7 The expectation that costs should lie where they fall may be displaced if the court can see, with ease, that one party has acted unreasonably in a way which should be compensated by costs.
8 The defendant's contention is, in effect, that it was required to defend these proceedings up to the evening of the day before that fixed for final hearing, whereupon the payment that lay at the heart of the statutory demand was eventually made. That, it is said, constitutes unreasonable behaviour in that the plaintiffs, if they were going to pay the sum demanded, could and should have done so much earlier, in order to spare the defendant the time, trouble and expense to which it has been put by reason of the proceedings.
9 The plaintiffs' contention, on the other hand, is that they were not obliged to make the payment and made late it late yesterday only to obtain some related commercial outcome. That has been said from the bar table and no evidence about it has been adduced.
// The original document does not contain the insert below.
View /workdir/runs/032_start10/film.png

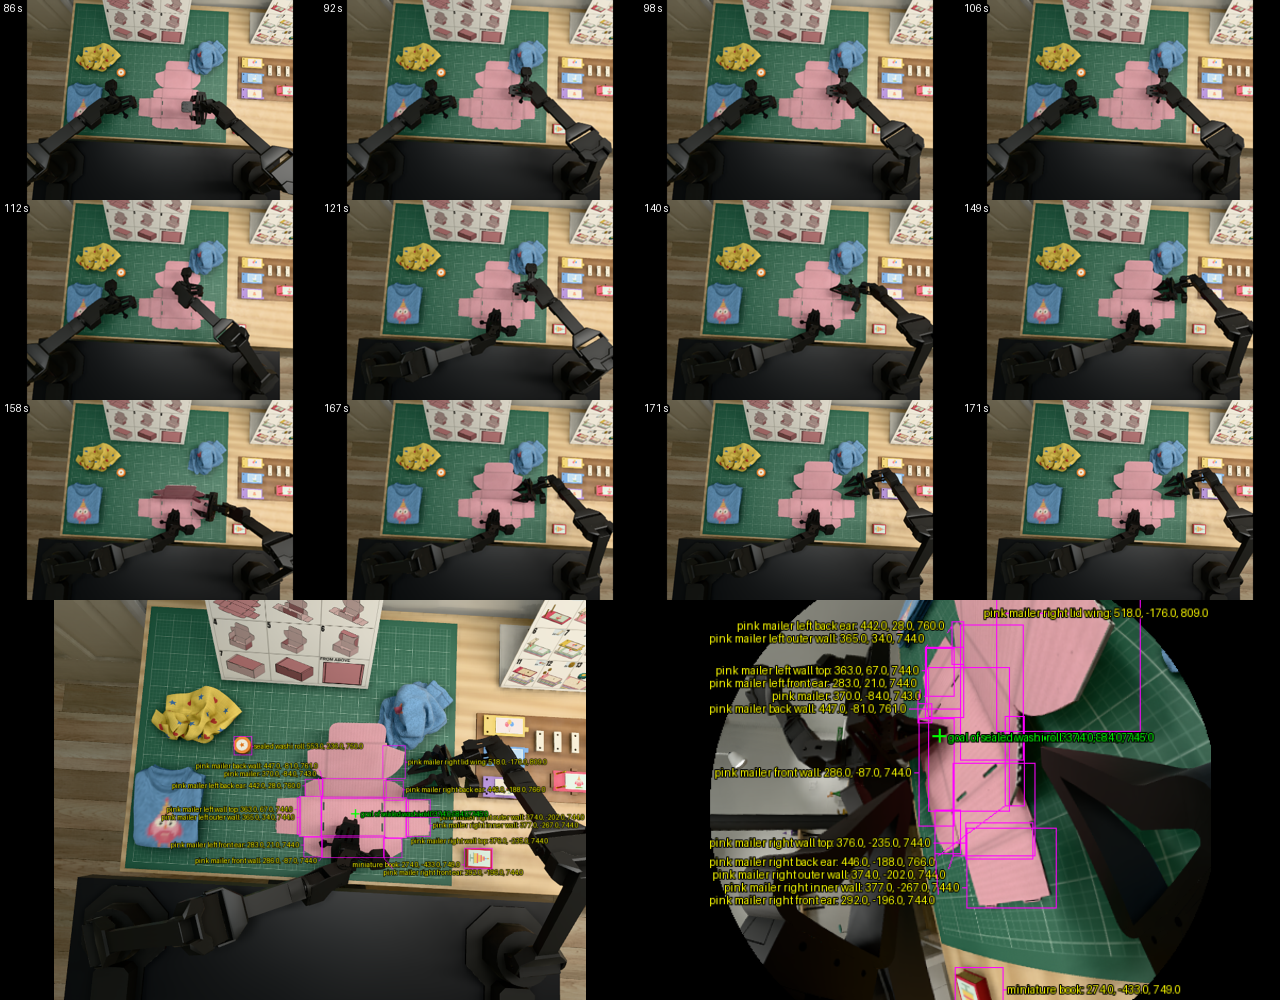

10 The matter is not one which, in my view, requires the substantive contentions about genuine dispute to be explored. The simple fact is that the plaintiffs eventually paid as demanded. Why they paid and what prompted them to pay is, to my mind, beside the point. They paid only after having put the defendant to the time, trouble and expense to which I have referred.
11 I accept that the conduct of the plaintiffs in that respect was unreasonable in the sense to which McHugh J referred, with the result that the defendant ought to have an order for costs.
12 The proceedings are accordingly disposed of by the following orders:
- 1. Order that because of the parties’ agreement that each of the statutory demands for payment of a non-judgment debt in the sum of $363,000 (inclusive of GST) served by the defendant on the first and second plaintiffs on 14 February 2006 was satisfied on 15 June 2006, the application for orders under s.459G setting aside those statutory demands is dismissed.
- 2. Order that the plaintiffs pay the defendant's costs of the proceedings.